Малышка быстро утомилась и уснула. Не знаю, досталось ли ей что на завтрак. Я осторожно положила её обратно. А через три дня девочка уже переехала в мою палату и спала возле моей кровати.
— Немного вес наберем, — сказал мне Анатолий Васильевич. — И можно домой. Все у вас хорошо, все замечательно.
Вечером четвертого дня, когда девочка спала, впрочем, она спала большую часть своего времени, даже не верится, что это именно она с таким азартом барахталась в моём животе, мой телефон тренькнул. Я было испугалась, что это мама — я так и не сказала ей ничего. Но это была Эльза.
«Поздравляю!»
И все. Я надеялась, что этим все и обойдётся. Но тогда, пожалуй, следовало бы признать, что Эльза изменилась, а это, наверное, в принципе невозможно. На следующий день, воскресный, когда все, кому было позволено, сбежали со своими младенцами домой, когда тихий час сморил сном всех оставшихся, лишь только жужжала одиноко застрявшая меж рам муха, Эльза пришла. Я подняла голову, увидела её в дверях. С букетом, на лице улыбка в тридцать два зуба, в глазах неуверенность. Как её вообще только сюда пропустили? А впрочем, когда ей мешали запреты?
— Можно? — нарочито робко спросила она.
— Заходи уж, — хмыкнула я.
Я уже чувствовала себя увереннее. Ко мне возвращалась уверенность в силе и крепости своего тела. Мой живот, так и не ставший таким же гигантским, как у Вики, стремительно втягивался. Мне нравилась лёгкость, с которой я могу передвигаться, что я могу спокойно сходить в душ, пока малышка спит, нравилось быть лёгкой, да, такой я себя и чувствовала — воздушной, как пушинка.
Эльза прошла, положила на тумбу букет цветов, на соседнюю, так и оставшуюся пустой постель ворох пакетов.
— Девочка? — спросила вновь, склоняясь над ребенком.

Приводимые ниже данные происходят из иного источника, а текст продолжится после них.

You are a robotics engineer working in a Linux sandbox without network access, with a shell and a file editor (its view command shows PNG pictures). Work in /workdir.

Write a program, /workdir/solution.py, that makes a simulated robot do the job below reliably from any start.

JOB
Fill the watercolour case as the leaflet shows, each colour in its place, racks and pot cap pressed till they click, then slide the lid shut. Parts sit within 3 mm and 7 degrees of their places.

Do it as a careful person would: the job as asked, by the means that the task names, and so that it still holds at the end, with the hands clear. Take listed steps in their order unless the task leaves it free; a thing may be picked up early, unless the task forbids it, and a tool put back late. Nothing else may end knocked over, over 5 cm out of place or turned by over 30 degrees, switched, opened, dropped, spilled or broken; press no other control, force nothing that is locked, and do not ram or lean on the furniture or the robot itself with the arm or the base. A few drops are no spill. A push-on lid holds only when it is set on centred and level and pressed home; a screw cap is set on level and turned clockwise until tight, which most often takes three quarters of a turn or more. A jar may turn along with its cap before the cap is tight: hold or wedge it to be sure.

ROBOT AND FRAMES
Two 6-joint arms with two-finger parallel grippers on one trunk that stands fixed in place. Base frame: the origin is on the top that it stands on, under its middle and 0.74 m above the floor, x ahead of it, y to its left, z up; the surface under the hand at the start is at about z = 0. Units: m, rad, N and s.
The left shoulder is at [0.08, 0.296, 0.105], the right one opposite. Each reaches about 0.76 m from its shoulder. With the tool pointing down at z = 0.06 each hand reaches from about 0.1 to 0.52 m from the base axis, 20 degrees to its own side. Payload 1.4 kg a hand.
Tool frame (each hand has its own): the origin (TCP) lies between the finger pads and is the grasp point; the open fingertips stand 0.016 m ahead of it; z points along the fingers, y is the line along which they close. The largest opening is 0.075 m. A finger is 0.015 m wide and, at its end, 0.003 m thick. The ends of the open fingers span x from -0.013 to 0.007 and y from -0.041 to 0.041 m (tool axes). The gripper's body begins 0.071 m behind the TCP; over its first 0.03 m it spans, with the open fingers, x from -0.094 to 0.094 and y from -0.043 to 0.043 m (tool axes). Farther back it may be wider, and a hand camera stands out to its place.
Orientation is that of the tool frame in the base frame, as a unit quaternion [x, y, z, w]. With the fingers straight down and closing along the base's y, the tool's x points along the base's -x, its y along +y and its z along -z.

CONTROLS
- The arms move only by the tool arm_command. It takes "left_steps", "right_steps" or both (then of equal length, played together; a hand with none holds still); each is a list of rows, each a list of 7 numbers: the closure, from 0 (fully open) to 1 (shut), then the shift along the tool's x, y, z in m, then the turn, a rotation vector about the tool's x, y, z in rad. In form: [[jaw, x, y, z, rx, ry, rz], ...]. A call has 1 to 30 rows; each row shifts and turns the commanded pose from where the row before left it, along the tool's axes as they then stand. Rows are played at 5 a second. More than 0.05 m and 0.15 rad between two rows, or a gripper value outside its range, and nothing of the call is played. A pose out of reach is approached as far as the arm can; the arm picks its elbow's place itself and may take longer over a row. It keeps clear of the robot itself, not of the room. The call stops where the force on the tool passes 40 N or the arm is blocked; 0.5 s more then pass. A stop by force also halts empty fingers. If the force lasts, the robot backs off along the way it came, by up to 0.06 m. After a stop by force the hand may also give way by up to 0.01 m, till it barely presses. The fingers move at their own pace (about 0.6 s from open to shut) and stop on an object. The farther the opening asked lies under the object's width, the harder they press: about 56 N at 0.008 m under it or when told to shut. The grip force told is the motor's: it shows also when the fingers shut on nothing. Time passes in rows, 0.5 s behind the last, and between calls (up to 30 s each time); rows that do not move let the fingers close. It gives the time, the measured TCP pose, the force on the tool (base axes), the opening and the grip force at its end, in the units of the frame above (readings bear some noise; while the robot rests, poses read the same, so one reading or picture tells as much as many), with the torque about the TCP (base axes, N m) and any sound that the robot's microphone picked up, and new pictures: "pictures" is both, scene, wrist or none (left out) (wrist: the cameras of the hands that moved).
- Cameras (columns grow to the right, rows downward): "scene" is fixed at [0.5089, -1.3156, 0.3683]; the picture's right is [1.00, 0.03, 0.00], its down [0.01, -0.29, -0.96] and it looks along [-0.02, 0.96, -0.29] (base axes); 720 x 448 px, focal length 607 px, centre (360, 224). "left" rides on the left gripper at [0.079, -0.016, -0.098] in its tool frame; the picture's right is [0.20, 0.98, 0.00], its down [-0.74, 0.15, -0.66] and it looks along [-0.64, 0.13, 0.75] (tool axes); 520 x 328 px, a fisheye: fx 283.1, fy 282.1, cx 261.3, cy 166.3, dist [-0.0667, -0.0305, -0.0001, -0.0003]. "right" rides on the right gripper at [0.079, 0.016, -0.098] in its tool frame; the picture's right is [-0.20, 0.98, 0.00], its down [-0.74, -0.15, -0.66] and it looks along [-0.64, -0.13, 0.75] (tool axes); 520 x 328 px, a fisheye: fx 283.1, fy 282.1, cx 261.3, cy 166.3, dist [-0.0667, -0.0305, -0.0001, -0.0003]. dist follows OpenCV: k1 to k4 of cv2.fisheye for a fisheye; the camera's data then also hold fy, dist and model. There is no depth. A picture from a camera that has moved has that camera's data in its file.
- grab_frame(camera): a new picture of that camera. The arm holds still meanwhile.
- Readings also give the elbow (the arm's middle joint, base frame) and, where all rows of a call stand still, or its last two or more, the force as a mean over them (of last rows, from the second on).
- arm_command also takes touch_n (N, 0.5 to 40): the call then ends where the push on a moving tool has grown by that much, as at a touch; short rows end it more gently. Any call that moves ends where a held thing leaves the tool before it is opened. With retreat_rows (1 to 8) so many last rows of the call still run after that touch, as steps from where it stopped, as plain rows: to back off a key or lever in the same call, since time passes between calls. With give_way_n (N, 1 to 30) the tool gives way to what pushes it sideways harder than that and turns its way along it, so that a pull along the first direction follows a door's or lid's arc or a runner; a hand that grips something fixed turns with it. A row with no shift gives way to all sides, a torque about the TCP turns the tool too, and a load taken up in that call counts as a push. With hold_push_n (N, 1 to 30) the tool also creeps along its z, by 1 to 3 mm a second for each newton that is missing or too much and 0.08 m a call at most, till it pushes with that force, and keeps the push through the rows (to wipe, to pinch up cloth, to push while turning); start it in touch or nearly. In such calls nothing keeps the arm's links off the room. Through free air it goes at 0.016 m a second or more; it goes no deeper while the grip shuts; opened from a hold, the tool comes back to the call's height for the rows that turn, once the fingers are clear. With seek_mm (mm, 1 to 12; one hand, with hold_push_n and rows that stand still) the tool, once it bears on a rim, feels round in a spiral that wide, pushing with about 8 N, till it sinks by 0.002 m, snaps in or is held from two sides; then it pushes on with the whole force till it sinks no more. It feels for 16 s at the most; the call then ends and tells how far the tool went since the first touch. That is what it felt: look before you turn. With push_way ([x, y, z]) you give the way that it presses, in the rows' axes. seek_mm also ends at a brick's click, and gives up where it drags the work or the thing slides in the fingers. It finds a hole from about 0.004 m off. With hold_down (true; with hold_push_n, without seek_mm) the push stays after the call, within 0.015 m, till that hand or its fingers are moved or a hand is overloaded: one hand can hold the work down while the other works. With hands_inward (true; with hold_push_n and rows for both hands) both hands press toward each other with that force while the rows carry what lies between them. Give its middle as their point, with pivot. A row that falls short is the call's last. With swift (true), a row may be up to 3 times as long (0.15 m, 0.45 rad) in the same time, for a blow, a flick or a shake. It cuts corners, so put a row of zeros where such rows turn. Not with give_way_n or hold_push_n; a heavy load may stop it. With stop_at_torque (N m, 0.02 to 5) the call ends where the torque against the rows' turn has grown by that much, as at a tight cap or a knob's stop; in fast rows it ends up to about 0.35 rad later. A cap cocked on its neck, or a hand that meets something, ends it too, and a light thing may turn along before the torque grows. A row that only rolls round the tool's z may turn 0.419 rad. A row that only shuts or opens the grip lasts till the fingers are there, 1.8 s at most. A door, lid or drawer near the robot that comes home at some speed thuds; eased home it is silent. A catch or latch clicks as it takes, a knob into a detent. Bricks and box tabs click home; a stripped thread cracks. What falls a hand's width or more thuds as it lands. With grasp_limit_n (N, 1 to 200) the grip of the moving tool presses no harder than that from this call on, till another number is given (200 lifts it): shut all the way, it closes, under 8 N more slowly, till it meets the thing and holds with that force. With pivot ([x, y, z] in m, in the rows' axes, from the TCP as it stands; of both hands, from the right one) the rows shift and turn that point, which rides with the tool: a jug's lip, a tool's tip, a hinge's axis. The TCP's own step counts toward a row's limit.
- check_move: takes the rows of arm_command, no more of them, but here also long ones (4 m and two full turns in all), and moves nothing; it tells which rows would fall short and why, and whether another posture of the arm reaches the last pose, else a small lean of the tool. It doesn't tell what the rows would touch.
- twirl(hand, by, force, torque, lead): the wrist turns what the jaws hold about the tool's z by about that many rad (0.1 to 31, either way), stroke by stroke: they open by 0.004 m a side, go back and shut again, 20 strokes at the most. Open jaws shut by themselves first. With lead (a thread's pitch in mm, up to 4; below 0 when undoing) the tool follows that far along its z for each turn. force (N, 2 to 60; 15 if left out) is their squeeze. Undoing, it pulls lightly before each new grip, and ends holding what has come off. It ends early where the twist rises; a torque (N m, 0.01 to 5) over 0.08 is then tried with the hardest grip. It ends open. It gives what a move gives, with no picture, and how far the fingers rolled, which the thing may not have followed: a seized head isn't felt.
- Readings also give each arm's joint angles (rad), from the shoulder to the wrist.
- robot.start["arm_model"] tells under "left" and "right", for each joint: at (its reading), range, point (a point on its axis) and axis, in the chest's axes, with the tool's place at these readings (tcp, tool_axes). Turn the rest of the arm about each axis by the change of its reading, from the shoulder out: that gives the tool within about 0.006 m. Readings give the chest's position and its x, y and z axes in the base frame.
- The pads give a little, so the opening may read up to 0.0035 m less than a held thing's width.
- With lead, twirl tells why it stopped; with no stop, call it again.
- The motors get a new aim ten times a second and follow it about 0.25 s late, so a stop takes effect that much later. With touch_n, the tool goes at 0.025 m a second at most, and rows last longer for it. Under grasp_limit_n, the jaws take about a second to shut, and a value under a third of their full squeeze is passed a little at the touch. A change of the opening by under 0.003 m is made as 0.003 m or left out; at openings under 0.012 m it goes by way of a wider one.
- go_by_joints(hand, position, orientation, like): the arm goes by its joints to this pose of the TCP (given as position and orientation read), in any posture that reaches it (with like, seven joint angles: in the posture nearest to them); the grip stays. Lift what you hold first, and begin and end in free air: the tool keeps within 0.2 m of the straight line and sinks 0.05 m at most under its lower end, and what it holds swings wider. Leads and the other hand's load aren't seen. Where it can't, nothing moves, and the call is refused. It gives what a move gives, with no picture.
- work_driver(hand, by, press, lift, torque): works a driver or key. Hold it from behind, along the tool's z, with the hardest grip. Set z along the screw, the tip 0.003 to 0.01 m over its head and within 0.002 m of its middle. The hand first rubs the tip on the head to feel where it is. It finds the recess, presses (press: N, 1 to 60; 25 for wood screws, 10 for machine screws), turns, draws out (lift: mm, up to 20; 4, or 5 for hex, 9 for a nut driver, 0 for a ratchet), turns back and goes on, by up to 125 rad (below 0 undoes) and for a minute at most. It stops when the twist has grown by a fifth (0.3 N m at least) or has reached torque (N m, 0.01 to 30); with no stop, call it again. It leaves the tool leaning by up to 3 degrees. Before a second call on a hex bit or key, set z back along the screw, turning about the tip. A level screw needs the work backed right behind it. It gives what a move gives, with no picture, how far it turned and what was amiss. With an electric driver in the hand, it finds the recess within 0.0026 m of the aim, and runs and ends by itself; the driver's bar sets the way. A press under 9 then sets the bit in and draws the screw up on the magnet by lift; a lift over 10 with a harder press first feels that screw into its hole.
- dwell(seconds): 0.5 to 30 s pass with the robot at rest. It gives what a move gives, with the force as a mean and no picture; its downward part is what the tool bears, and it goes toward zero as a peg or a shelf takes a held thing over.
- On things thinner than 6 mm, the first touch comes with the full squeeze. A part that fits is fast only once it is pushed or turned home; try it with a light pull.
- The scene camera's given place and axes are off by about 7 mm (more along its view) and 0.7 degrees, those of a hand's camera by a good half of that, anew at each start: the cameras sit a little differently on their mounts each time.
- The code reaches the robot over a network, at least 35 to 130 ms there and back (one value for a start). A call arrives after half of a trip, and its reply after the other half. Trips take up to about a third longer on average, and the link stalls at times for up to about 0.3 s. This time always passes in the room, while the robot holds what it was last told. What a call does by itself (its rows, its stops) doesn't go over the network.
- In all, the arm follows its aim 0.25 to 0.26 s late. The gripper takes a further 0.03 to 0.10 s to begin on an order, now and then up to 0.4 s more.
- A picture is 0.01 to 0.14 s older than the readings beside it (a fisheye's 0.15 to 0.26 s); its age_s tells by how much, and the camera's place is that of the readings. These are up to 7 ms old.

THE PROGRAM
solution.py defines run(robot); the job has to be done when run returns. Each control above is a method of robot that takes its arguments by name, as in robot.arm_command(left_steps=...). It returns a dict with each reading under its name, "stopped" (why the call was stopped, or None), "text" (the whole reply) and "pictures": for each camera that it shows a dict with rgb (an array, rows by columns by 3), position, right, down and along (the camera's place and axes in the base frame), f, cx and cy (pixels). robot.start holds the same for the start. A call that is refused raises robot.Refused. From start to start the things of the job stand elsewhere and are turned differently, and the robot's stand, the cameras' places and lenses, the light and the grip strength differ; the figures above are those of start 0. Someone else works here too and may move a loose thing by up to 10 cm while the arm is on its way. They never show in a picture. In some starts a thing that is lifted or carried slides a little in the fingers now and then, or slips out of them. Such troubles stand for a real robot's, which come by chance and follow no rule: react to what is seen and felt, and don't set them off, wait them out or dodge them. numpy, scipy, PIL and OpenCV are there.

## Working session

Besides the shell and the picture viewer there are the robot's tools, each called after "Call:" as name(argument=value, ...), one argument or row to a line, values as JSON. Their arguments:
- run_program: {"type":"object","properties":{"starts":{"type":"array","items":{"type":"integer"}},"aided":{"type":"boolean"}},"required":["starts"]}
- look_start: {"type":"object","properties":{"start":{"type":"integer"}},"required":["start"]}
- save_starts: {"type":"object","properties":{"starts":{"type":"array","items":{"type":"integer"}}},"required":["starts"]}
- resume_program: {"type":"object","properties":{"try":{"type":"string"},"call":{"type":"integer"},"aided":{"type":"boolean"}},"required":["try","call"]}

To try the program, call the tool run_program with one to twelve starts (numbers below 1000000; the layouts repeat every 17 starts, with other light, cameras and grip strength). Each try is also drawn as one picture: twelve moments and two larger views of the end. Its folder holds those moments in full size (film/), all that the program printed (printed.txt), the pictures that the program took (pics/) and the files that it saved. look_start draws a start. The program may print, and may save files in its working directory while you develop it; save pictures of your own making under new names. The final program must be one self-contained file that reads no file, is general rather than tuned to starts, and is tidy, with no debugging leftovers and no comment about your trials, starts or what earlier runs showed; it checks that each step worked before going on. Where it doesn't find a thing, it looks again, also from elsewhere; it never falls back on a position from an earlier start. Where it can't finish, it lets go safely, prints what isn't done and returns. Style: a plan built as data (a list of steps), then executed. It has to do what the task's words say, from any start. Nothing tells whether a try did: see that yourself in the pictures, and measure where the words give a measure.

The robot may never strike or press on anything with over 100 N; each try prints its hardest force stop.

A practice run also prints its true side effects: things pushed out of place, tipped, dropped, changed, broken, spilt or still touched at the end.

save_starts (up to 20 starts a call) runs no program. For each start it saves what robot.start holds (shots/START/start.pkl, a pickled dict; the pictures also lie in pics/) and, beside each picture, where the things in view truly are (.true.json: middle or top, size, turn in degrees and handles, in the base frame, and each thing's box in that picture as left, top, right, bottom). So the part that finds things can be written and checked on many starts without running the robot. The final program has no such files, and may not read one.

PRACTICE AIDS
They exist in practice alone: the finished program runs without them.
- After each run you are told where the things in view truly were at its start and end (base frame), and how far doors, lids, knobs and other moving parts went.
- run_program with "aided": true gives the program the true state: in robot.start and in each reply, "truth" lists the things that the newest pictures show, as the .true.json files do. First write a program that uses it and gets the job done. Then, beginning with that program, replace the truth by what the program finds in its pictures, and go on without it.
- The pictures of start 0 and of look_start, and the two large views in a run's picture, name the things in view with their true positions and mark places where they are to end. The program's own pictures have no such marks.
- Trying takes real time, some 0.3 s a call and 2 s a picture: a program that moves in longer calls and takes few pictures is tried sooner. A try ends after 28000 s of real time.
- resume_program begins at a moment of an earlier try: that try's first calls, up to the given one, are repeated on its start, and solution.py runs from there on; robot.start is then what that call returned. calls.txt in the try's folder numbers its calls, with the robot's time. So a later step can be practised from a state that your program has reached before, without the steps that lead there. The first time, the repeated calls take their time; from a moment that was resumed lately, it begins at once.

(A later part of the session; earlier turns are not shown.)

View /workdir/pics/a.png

— Можно подумать, ты не знаешь.
— Смотри, — Эльза бросилась к своим пакетам и вывалила их содержимое на постель. — Я, конечно, думала, что будет мальчик. Но девочки это здорово, они же, как куклы. Смотри, какие платья! Я все постирала и погладила. Сама.
Она раскладывала прекраснейшие, нежнейшие принцесскины платья, а я смотрела на неё и не знала, как сказать, как донести до неё, что в нашей жизни ей места нет. Эльза замерла с очередным микроскопическим платьицем в руках, словно услышав мои мысли.
— Можно я её подержу?
Я, вздохнув, встала, взяла спящую девочку на руки и подала её Эльзе, а сама осталась стоять рядом, не в силах сделать и шагу назад.
— Вот она какая, мечта, — прошептала Эльза и коснулась щечки девочки. — Когда я забеременела, мне семнадцать было. Адама забрали в армию, а у меня задержка. Я написала ему. Он своей бабушке. Уговаривал. Говорил, что служить-то осталось меньше двух лет. А у меня денег не было даже на проезд, представляешь? А как ребёнка от него хотелось… Никогда и ничего я так не хотела, как этого ребёнка. Пошла к бабушке его, а она мне денег на аборт дала. И велела больше не возвращаться. Я слабая, да? Всегда была слабой. Адам сказал, что он заработает мне все деньги. Все деньги мира. Украдет, убьет. Но бог мой, ему было только восемнадцать, и он был так далеко. Он даже убежать не смог, поймали его…Я три дня плакала. Плакала, вспоминала мамкины висящие ноги, слушала, как сам с собой спорит на кухне пьяный отчим, а потом пошла и сделала аборт. И сказала себе, что больше никогда не буду без денег.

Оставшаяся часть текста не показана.